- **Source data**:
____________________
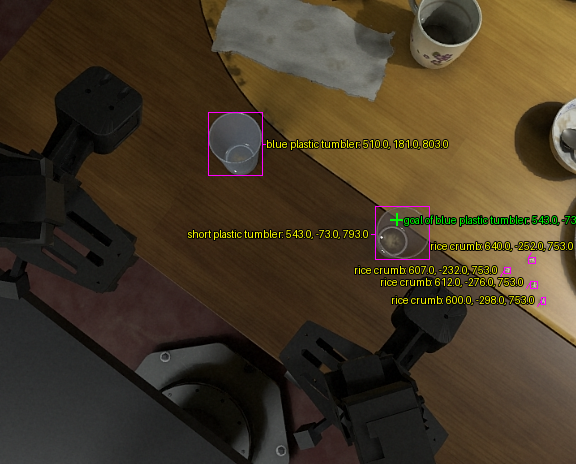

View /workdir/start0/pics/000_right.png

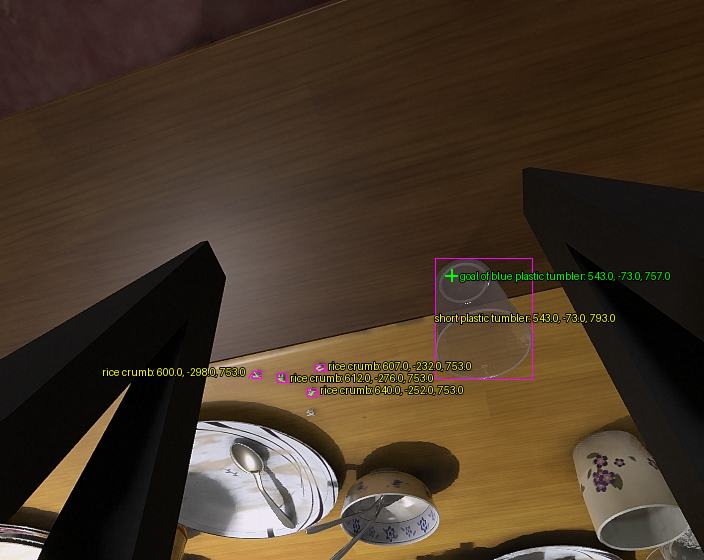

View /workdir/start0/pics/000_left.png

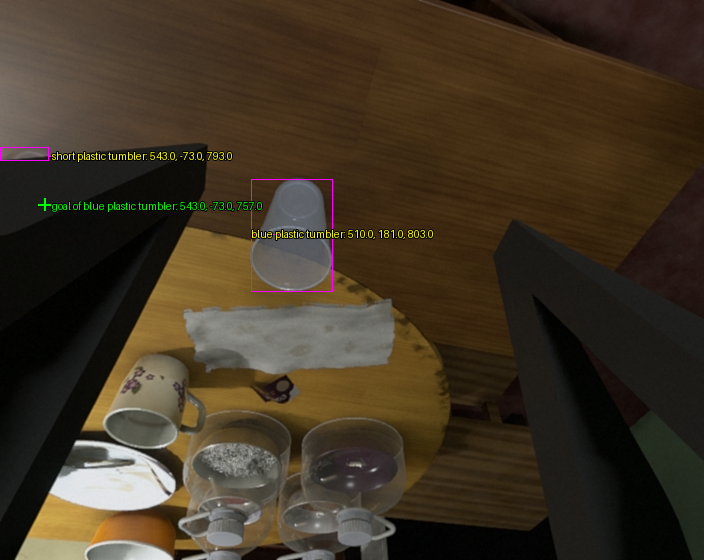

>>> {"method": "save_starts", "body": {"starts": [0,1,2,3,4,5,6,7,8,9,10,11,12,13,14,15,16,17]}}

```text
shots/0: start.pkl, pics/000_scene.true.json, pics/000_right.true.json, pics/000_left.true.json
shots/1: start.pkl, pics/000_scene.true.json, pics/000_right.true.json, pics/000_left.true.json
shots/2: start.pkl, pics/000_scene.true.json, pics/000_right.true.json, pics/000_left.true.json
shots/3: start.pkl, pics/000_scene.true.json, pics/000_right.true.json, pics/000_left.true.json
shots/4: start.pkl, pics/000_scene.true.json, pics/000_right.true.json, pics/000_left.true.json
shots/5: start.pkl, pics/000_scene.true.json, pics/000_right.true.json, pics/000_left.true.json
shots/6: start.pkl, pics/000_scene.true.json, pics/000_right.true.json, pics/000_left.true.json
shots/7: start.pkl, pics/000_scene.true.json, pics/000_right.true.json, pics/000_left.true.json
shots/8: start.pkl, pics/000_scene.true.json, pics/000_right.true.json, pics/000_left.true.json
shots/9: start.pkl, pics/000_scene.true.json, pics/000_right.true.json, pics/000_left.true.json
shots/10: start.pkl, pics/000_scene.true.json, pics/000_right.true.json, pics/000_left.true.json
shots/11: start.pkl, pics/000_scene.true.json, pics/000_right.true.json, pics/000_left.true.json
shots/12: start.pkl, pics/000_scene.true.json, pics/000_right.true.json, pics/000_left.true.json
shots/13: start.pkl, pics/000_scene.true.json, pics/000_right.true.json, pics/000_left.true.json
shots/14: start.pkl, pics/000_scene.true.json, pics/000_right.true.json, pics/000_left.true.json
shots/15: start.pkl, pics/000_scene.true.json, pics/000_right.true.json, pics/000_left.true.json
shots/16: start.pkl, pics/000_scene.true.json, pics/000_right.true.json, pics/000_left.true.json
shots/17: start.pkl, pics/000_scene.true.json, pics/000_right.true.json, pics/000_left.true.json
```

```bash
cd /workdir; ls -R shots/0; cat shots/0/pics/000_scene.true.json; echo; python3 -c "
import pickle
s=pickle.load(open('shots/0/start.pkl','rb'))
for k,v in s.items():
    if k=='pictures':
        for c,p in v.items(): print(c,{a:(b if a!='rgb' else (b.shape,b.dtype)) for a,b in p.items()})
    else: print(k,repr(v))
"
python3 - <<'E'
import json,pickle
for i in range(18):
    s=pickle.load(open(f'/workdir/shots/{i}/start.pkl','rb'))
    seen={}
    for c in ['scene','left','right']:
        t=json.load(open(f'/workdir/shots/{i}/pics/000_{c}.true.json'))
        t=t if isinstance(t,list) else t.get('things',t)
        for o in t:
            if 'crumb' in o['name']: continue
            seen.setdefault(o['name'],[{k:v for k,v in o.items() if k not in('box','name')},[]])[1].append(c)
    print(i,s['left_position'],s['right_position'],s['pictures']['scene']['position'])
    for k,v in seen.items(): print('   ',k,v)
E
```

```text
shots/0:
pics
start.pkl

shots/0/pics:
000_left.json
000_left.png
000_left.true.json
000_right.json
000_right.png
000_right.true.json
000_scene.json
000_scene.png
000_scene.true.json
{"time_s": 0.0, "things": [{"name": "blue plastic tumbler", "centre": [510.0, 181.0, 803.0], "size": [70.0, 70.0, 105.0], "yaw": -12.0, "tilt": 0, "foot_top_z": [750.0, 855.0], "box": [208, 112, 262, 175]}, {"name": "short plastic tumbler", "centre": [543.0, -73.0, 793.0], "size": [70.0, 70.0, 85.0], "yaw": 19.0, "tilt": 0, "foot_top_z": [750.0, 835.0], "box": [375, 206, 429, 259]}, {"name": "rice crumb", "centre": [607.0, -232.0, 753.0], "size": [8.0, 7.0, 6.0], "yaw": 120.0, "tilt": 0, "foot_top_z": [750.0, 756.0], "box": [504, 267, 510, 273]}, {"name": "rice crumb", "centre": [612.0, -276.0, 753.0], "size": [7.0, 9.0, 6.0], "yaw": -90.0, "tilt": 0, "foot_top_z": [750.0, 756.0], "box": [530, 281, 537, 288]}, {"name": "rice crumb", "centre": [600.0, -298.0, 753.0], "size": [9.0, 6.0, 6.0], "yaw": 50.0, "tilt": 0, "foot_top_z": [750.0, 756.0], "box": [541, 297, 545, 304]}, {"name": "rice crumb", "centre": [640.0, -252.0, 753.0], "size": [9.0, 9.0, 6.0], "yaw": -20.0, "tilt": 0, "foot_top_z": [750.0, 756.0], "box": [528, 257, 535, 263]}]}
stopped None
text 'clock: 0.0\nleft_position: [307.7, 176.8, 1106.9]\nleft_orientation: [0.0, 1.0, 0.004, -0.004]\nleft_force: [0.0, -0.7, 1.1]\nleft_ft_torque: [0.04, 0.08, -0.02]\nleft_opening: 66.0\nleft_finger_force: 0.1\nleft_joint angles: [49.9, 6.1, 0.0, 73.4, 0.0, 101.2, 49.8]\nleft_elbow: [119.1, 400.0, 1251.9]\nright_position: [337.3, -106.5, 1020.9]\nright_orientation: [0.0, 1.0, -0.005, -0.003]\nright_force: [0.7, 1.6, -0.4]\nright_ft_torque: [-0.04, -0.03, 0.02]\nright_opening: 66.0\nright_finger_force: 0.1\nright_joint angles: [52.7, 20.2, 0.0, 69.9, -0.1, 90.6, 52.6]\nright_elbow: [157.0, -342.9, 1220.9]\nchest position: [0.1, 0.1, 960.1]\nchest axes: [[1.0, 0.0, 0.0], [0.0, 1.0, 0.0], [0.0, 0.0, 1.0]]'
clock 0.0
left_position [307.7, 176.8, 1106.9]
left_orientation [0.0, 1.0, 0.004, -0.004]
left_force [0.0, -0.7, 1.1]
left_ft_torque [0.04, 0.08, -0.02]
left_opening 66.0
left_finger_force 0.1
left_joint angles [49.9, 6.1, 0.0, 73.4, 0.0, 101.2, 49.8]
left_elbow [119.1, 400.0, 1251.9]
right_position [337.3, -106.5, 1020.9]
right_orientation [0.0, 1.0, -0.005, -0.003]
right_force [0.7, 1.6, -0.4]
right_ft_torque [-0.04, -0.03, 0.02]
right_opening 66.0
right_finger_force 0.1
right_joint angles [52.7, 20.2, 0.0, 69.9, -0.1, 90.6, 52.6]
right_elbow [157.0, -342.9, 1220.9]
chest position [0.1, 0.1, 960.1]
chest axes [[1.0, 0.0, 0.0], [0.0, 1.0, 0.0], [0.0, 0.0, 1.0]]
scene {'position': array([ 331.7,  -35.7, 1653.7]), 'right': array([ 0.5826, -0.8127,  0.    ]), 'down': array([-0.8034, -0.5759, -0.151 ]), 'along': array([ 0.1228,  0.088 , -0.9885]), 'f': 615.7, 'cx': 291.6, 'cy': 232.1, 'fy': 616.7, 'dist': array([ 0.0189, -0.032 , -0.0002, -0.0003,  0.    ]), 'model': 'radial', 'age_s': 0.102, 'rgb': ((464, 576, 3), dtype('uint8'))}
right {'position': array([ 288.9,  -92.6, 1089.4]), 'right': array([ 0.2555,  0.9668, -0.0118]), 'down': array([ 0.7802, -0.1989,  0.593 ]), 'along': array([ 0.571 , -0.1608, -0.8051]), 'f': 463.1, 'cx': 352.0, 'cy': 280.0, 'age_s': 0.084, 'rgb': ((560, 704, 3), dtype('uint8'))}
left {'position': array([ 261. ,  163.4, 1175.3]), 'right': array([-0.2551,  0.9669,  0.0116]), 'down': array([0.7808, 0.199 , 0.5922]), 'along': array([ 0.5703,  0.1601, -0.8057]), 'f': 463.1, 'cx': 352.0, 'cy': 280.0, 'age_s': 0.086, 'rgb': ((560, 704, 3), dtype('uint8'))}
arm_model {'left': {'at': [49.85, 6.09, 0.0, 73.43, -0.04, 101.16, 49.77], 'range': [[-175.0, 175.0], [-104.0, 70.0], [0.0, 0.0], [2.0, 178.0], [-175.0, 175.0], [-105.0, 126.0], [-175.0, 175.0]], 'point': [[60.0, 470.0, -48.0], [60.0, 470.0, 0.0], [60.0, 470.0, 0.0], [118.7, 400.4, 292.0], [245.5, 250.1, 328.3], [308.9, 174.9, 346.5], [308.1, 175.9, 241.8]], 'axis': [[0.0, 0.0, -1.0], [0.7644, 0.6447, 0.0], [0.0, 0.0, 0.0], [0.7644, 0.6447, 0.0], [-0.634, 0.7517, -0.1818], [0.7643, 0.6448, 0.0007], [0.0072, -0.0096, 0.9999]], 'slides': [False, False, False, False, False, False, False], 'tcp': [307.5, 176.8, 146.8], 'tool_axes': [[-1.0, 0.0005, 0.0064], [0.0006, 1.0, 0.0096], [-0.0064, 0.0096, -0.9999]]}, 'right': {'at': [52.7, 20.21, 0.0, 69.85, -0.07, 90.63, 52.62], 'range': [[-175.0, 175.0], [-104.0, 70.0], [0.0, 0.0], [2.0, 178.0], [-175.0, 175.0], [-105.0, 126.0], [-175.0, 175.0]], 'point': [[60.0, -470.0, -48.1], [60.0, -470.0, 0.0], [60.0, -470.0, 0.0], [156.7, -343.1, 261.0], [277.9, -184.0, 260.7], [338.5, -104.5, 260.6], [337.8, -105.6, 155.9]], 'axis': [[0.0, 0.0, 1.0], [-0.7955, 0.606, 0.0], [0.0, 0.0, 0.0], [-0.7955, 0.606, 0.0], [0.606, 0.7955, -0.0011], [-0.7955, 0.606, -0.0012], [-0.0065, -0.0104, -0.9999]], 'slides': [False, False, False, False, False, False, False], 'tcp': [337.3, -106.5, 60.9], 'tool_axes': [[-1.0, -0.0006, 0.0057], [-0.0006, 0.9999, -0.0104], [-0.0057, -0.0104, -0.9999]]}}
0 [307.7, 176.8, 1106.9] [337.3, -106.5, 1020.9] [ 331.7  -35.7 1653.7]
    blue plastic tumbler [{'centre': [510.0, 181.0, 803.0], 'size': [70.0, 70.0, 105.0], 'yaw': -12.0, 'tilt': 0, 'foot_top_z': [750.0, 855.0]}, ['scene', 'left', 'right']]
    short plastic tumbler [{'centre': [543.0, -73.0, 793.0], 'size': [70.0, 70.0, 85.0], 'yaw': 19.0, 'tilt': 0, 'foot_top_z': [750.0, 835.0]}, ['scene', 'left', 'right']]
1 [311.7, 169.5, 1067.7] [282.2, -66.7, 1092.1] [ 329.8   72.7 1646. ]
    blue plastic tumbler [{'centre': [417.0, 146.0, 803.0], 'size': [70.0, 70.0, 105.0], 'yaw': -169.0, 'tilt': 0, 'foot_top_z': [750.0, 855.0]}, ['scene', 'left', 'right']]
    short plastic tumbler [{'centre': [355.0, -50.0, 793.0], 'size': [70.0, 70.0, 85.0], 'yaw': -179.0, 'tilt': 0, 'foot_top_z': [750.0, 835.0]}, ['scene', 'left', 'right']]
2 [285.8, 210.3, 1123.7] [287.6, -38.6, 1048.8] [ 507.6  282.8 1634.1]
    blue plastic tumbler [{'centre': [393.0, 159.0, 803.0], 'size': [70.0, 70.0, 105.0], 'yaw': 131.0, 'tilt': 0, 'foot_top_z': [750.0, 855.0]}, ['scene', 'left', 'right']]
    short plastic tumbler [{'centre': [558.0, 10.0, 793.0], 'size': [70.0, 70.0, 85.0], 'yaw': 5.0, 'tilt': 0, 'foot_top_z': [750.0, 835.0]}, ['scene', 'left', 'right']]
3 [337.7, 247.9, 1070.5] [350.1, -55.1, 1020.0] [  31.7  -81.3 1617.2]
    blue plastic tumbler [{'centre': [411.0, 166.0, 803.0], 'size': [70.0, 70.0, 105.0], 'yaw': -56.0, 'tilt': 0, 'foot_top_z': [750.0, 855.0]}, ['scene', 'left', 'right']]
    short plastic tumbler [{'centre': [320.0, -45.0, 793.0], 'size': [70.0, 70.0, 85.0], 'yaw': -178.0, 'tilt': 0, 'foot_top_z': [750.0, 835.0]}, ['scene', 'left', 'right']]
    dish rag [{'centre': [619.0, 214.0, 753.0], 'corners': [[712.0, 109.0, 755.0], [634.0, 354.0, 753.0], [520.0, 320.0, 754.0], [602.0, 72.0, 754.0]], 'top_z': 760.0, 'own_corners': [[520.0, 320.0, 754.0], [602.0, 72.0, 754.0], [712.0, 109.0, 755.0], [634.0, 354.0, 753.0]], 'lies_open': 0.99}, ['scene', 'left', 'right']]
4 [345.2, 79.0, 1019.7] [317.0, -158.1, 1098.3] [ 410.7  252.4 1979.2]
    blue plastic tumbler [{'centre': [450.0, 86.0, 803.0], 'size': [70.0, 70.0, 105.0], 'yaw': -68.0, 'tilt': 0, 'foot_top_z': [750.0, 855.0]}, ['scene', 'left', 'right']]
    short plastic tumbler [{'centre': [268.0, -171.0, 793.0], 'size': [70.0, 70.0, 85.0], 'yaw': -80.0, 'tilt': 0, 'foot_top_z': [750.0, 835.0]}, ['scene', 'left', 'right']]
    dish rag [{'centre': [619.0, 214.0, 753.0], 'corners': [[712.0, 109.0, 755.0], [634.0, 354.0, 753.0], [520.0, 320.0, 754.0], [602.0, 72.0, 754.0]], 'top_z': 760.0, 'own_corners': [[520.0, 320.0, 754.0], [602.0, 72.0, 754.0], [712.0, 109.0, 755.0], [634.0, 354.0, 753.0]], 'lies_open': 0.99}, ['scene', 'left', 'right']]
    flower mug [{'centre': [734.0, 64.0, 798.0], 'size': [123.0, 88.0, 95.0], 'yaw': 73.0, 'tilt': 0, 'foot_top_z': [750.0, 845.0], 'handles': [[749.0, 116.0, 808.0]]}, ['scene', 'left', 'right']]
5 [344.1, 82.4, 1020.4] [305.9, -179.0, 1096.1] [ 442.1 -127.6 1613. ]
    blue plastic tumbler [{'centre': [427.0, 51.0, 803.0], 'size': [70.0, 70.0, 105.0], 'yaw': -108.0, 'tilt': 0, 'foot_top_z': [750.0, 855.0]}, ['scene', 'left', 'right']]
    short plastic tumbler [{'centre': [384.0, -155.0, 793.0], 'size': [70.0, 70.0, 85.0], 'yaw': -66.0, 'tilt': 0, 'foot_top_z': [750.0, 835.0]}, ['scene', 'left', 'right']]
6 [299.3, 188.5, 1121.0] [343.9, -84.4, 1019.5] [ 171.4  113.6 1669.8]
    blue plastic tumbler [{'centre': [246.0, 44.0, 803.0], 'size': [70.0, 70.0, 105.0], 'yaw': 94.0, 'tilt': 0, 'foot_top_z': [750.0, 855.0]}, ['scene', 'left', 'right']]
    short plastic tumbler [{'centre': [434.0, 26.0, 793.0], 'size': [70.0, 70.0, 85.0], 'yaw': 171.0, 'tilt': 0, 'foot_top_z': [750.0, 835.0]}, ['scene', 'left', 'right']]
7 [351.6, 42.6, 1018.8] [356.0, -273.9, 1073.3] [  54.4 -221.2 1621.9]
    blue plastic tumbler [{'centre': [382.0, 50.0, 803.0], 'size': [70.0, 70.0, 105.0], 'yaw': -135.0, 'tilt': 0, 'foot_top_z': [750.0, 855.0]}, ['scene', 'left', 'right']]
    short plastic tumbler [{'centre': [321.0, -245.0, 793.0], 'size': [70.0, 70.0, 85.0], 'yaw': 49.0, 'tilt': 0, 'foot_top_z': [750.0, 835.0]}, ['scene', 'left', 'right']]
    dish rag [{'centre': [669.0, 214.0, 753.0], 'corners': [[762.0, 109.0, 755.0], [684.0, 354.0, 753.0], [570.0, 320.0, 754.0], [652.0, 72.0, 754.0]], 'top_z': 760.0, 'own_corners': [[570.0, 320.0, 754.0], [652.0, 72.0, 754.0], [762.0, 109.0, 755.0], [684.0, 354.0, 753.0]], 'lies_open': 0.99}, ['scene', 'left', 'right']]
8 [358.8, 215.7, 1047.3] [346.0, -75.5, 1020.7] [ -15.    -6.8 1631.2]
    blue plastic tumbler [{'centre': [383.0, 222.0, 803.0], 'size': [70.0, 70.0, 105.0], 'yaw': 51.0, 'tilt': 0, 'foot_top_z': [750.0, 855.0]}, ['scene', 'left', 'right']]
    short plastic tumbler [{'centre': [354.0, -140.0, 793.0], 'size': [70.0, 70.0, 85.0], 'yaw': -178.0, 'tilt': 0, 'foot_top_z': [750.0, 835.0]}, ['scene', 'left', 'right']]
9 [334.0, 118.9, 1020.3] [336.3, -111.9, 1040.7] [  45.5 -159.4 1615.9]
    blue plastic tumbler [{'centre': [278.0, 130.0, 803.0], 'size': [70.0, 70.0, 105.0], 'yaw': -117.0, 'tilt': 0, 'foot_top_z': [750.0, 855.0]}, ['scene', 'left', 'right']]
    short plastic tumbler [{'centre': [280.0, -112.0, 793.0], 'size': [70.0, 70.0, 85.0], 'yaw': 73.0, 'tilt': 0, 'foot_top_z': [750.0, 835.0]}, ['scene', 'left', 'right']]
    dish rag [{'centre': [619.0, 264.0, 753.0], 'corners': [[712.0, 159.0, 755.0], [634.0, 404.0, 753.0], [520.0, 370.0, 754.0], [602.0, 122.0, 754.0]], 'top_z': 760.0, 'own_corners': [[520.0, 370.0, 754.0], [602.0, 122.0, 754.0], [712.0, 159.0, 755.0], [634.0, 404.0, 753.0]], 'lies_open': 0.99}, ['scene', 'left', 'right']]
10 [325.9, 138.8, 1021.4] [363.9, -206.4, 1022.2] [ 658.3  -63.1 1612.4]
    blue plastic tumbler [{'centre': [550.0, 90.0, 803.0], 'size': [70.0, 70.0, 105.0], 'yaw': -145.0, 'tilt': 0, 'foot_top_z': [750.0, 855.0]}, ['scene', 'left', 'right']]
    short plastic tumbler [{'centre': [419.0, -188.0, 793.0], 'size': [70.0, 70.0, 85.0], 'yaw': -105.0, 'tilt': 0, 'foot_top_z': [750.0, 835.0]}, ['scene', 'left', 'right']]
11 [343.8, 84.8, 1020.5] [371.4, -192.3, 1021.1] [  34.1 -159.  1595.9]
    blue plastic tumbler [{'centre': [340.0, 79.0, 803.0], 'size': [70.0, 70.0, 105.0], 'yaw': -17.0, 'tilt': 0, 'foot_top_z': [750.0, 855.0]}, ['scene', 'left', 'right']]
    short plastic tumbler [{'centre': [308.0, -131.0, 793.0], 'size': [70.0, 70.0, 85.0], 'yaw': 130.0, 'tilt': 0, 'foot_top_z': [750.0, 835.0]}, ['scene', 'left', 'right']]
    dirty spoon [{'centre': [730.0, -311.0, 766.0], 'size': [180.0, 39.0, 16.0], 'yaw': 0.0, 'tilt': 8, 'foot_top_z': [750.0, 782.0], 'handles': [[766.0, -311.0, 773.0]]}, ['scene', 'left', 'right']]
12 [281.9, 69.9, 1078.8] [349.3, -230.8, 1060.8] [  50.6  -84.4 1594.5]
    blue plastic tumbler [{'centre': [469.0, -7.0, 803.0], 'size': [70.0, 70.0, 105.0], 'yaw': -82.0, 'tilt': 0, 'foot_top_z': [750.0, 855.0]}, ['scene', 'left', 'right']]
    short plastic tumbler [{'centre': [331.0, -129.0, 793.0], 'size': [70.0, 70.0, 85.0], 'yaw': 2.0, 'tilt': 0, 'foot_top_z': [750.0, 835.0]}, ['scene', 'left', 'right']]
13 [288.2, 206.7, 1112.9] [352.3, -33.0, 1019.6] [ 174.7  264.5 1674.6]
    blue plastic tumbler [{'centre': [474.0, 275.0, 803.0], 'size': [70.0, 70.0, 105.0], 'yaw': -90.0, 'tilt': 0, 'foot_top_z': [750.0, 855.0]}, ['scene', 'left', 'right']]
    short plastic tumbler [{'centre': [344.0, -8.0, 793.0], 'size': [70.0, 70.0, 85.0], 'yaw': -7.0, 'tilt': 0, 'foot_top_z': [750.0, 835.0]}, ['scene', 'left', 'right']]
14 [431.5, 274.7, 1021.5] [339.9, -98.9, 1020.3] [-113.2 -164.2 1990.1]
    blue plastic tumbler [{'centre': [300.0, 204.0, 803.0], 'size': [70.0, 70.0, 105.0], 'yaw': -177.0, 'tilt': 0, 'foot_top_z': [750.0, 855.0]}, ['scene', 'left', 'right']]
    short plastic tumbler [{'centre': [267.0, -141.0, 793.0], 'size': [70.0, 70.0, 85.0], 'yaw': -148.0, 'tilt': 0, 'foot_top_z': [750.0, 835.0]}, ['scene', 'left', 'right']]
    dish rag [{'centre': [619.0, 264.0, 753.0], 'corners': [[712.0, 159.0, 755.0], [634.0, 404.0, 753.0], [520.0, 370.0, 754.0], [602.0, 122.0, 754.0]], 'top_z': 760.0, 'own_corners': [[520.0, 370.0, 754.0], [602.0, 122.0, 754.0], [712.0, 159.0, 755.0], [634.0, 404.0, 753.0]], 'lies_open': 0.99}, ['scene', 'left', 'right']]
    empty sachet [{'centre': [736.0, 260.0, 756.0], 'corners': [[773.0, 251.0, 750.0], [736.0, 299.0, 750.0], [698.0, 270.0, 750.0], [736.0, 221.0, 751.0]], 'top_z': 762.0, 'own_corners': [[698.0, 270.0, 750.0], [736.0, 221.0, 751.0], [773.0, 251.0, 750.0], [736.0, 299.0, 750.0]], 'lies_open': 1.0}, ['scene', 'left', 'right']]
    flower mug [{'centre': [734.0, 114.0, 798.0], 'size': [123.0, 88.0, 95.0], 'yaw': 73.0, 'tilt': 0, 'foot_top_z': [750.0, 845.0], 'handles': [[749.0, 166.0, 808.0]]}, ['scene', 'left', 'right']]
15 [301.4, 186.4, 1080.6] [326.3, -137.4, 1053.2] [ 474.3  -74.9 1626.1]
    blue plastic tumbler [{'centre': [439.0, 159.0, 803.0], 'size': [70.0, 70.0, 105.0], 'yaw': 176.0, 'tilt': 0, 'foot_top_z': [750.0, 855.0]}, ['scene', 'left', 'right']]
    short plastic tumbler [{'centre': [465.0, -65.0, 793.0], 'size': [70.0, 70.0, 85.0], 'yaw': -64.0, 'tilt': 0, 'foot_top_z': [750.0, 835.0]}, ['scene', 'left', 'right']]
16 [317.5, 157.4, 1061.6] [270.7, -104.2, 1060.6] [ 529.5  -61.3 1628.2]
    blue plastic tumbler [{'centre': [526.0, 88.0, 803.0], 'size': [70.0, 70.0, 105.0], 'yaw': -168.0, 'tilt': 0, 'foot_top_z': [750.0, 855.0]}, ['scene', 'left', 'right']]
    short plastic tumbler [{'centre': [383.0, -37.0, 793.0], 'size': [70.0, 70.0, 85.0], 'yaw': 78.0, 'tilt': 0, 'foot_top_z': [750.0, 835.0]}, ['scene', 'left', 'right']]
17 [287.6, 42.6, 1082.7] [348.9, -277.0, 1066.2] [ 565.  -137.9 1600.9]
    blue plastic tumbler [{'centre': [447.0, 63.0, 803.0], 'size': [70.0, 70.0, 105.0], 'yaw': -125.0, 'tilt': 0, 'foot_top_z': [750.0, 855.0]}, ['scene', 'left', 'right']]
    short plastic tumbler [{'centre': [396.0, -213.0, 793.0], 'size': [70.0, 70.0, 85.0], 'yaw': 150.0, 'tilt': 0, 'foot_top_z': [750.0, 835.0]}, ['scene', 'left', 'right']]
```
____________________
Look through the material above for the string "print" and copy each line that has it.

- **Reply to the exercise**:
        for c,p in v.items(): print(c,{a:(b if a!='rgb' else (b.shape,b.dtype)) for a,b in p.items()})
    else: print(k,repr(v))
    print(i,s['left_position'],s['right_position'],s['pictures']['scene']['position'])
    for k,v in seen.items(): print('   ',k,v)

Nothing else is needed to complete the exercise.